KF- I guess you didn't allow my post thinking disrespect was meant toward 11:11 and/or other Vietnam vets? Wrong.
Three of my family served, as did I during that time. One was KIA. All three (of them) received one of the 'top three' metals. They have not to this day gotten a bullhorn to remind anyone how badly they were treated when they returned. Bigger men know how and when to discuss such.
And yes, of course, we are ALL grateful for ALL contributions.
Thank you Stacey! You and Joe Hemlaben are doing great things for our vets!
Piston-Knox is the typical, bloviating malcontent. He's an attention seeker of the worst sort, always bitching about his contributions not being recognized...always moaning about the lack of value he perceives society affords him.

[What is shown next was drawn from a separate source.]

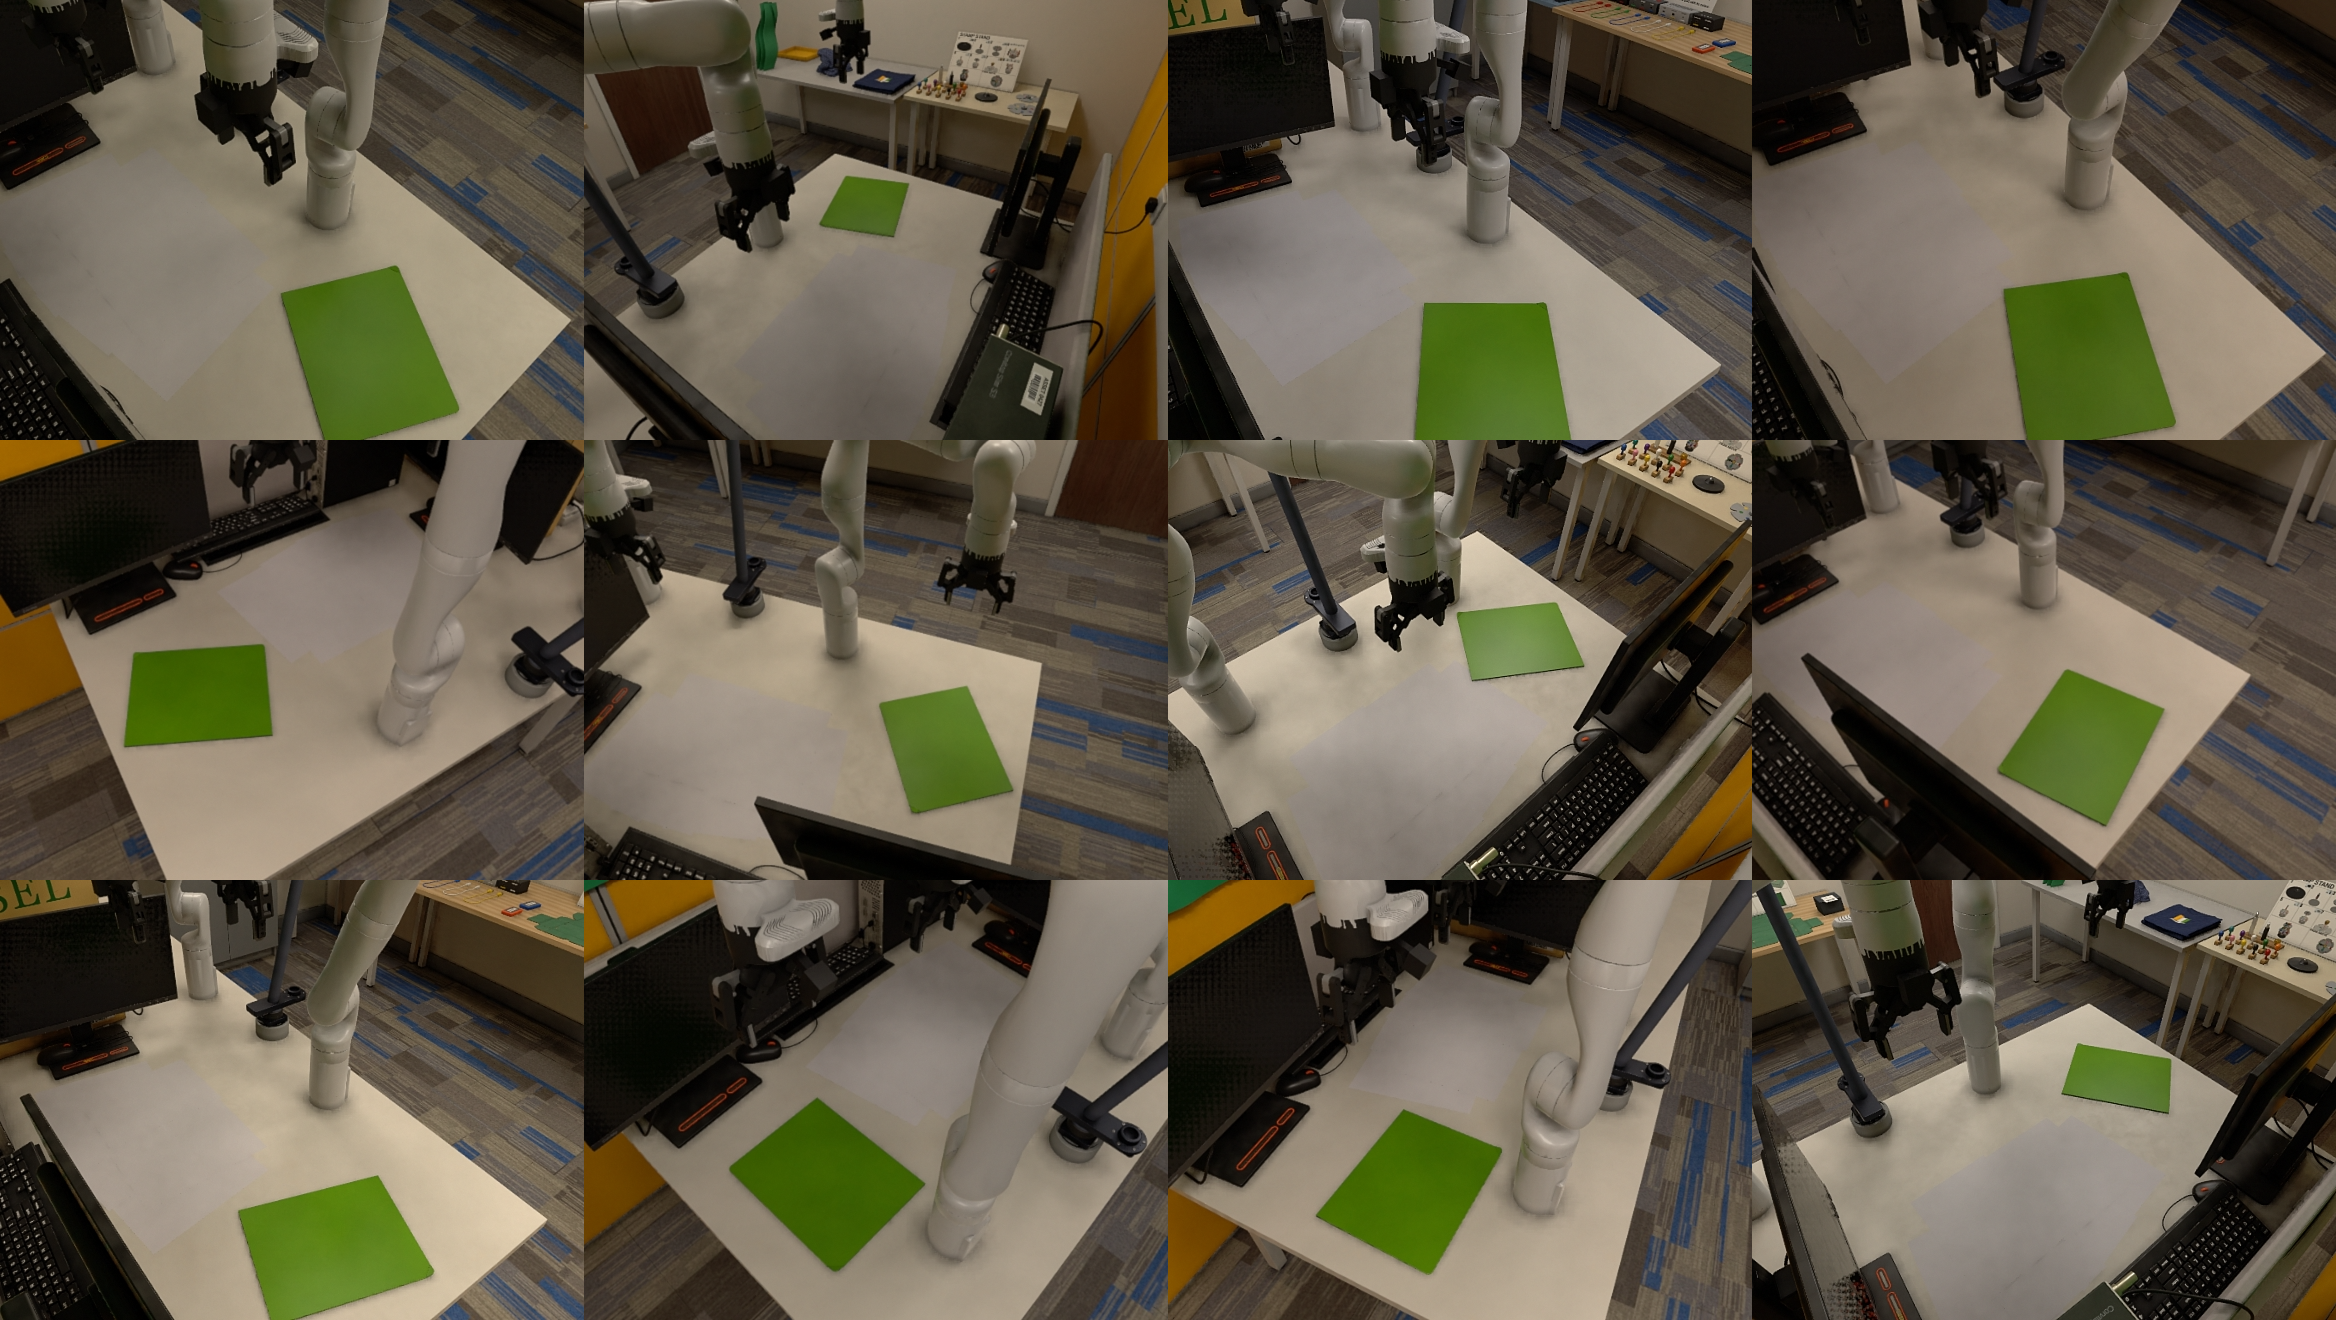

He's learned to write well and really sees himself as some rural town city council member. He's too lazy to be a mayor and would never get involved as a builder of any community. Yet he wants a platform from which to hurl his whinings of resentment and hatred for everybody in this world.
Typical guy who probably snot himself in the toe to get a med discharge.
@11:11, thank you for your service.
Should I turn off my spell checker and stop proof reading?
That's up to you, Rod. While you're at it, stop beating your chest and pretending to be something you're not and never were.